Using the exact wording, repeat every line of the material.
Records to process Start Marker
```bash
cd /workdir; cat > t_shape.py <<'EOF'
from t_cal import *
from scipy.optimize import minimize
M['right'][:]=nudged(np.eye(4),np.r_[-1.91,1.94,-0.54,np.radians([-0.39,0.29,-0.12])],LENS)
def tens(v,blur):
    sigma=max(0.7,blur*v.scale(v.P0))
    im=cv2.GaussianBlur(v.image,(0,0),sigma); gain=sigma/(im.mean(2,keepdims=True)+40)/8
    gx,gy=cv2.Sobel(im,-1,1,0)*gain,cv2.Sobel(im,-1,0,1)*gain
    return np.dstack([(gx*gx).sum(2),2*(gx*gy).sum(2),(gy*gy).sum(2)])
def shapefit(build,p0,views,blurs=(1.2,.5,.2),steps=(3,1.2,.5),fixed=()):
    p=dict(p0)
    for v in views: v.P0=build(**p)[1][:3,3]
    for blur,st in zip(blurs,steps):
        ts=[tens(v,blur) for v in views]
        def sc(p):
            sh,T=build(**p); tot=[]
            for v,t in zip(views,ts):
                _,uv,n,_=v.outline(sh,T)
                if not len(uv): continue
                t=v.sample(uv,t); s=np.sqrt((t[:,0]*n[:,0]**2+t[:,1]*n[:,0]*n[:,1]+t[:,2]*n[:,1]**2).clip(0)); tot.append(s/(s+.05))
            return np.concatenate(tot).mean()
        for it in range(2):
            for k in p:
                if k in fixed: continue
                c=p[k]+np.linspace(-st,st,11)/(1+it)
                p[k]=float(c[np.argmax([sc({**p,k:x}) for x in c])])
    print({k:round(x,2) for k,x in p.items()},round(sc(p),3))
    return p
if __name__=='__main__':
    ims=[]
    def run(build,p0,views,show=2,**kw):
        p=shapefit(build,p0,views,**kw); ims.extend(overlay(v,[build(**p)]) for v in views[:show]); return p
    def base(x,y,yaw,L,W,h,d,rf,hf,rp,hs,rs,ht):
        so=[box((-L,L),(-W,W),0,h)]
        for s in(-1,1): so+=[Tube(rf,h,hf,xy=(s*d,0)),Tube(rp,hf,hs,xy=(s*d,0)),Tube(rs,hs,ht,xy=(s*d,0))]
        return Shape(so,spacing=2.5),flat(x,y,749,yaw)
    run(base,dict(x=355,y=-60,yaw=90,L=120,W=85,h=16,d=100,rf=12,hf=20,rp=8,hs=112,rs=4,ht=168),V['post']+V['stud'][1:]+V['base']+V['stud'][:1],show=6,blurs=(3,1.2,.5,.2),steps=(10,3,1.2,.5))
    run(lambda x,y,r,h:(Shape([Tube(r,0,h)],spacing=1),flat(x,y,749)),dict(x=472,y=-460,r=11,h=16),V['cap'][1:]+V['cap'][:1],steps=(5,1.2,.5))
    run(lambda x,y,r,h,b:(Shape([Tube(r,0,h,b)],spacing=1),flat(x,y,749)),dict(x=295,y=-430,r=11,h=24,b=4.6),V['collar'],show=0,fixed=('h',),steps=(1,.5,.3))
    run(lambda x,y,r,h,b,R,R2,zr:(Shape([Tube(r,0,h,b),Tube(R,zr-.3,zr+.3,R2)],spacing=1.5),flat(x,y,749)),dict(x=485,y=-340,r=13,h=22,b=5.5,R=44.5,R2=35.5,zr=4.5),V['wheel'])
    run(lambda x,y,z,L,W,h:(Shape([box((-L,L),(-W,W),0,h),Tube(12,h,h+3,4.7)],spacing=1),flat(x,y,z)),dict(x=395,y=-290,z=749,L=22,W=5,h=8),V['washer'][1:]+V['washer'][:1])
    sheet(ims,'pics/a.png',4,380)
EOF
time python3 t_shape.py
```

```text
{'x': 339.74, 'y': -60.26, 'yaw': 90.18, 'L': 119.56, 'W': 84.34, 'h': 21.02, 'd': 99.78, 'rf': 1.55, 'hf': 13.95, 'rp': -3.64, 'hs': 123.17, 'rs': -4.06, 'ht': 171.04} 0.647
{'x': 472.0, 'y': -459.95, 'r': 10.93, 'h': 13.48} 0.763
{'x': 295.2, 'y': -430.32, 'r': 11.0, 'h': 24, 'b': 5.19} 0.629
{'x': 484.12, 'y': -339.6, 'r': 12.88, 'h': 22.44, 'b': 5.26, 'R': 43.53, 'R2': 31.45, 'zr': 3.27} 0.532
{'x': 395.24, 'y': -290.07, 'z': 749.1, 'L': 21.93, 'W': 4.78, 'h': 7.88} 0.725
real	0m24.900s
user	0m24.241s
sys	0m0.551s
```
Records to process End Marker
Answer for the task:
```bash
cd /workdir; cat > t_shape.py <<'EOF'
from t_cal import *
from scipy.optimize import minimize
M['right'][:]=nudged(np.eye(4),np.r_[-1.91,1.94,-0.54,np.radians([-0.39,0.29,-0.12])],LENS)
def tens(v,blur):
    sigma=max(0.7,blur*v.scale(v.P0))
    im=cv2.GaussianBlur(v.image,(0,0),sigma); gain=sigma/(im.mean(2,keepdims=True)+40)/8
    gx,gy=cv2.Sobel(im,-1,1,0)*gain,cv2.Sobel(im,-1,0,1)*gain
    return np.dstack([(gx*gx).sum(2),2*(gx*gy).sum(2),(gy*gy).sum(2)])
def shapefit(build,p0,views,blurs=(1.2,.5,.2),steps=(3,1.2,.5),fixed=()):
    p=dict(p0)
    for v in views: v.P0=build(**p)[1][:3,3]
    for blur,st in zip(blurs,steps):
        ts=[tens(v,blur) for v in views]
        def sc(p):
            sh,T=build(**p); tot=[]
            for v,t in zip(views,ts):
                _,uv,n,_=v.outline(sh,T)
                if not len(uv): continue
                t=v.sample(uv,t); s=np.sqrt((t[:,0]*n[:,0]**2+t[:,1]*n[:,0]*n[:,1]+t[:,2]*n[:,1]**2).clip(0)); tot.append(s/(s+.05))
            return np.concatenate(tot).mean()
        for it in range(2):
            for k in p:
                if k in fixed: continue
                c=p[k]+np.linspace(-st,st,11)/(1+it)
                p[k]=float(c[np.argmax([sc({**p,k:x}) for x in c])])
    print({k:round(x,2) for k,x in p.items()},round(sc(p),3))
    return p
if __name__=='__main__':
    ims=[]
    def run(build,p0,views,show=2,**kw):
        p=shapefit(build,p0,views,**kw); ims.extend(overlay(v,[build(**p)]) for v in views[:show]); return p
    def base(x,y,yaw,L,W,h,d,rf,hf,rp,hs,rs,ht):
        so=[box((-L,L),(-W,W),0,h)]
        for s in(-1,1): so+=[Tube(rf,h,hf,xy=(s*d,0)),Tube(rp,hf,hs,xy=(s*d,0)),Tube(rs,hs,ht,xy=(s*d,0))]
        return Shape(so,spacing=2.5),flat(x,y,749,yaw)
    run(base,dict(x=355,y=-60,yaw=90,L=120,W=85,h=16,d=100,rf=12,hf=20,rp=8,hs=112,rs=4,ht=168),V['post']+V['stud'][1:]+V['base']+V['stud'][:1],show=6,blurs=(3,1.2,.5,.2),steps=(10,3,1.2,.5))
    run(lambda x,y,r,h:(Shape([Tube(r,0,h)],spacing=1),flat(x,y,749)),dict(x=472,y=-460,r=11,h=16),V['cap'][1:]+V['cap'][:1],steps=(5,1.2,.5))
    run(lambda x,y,r,h,b:(Shape([Tube(r,0,h,b)],spacing=1),flat(x,y,749)),dict(x=295,y=-430,r=11,h=24,b=4.6),V['collar'],show=0,fixed=('h',),steps=(1,.5,.3))
    run(lambda x,y,r,h,b,R,R2,zr:(Shape([Tube(r,0,h,b),Tube(R,zr-.3,zr+.3,R2)],spacing=1.5),flat(x,y,749)),dict(x=485,y=-340,r=13,h=22,b=5.5,R=44.5,R2=35.5,zr=4.5),V['wheel'])
    run(lambda x,y,z,L,W,h:(Shape([box((-L,L),(-W,W),0,h),Tube(12,h,h+3,4.7)],spacing=1),flat(x,y,z)),dict(x=395,y=-290,z=749,L=22,W=5,h=8),V['washer'][1:]+V['washer'][:1])
    sheet(ims,'pics/a.png',4,380)
EOF
time python3 t_shape.py
```

```text
{'x': 339.74, 'y': -60.26, 'yaw': 90.18, 'L': 119.56, 'W': 84.34, 'h': 21.02, 'd': 99.78, 'rf': 1.55, 'hf': 13.95, 'rp': -3.64, 'hs': 123.17, 'rs': -4.06, 'ht': 171.04} 0.647
{'x': 472.0, 'y': -459.95, 'r': 10.93, 'h': 13.48} 0.763
{'x': 295.2, 'y': -430.32, 'r': 11.0, 'h': 24, 'b': 5.19} 0.629
{'x': 484.12, 'y': -339.6, 'r': 12.88, 'h': 22.44, 'b': 5.26, 'R': 43.53, 'R2': 31.45, 'zr': 3.27} 0.532
{'x': 395.24, 'y': -290.07, 'z': 749.1, 'L': 21.93, 'W': 4.78, 'h': 7.88} 0.725
real	0m24.900s
user	0m24.241s
sys	0m0.551s
```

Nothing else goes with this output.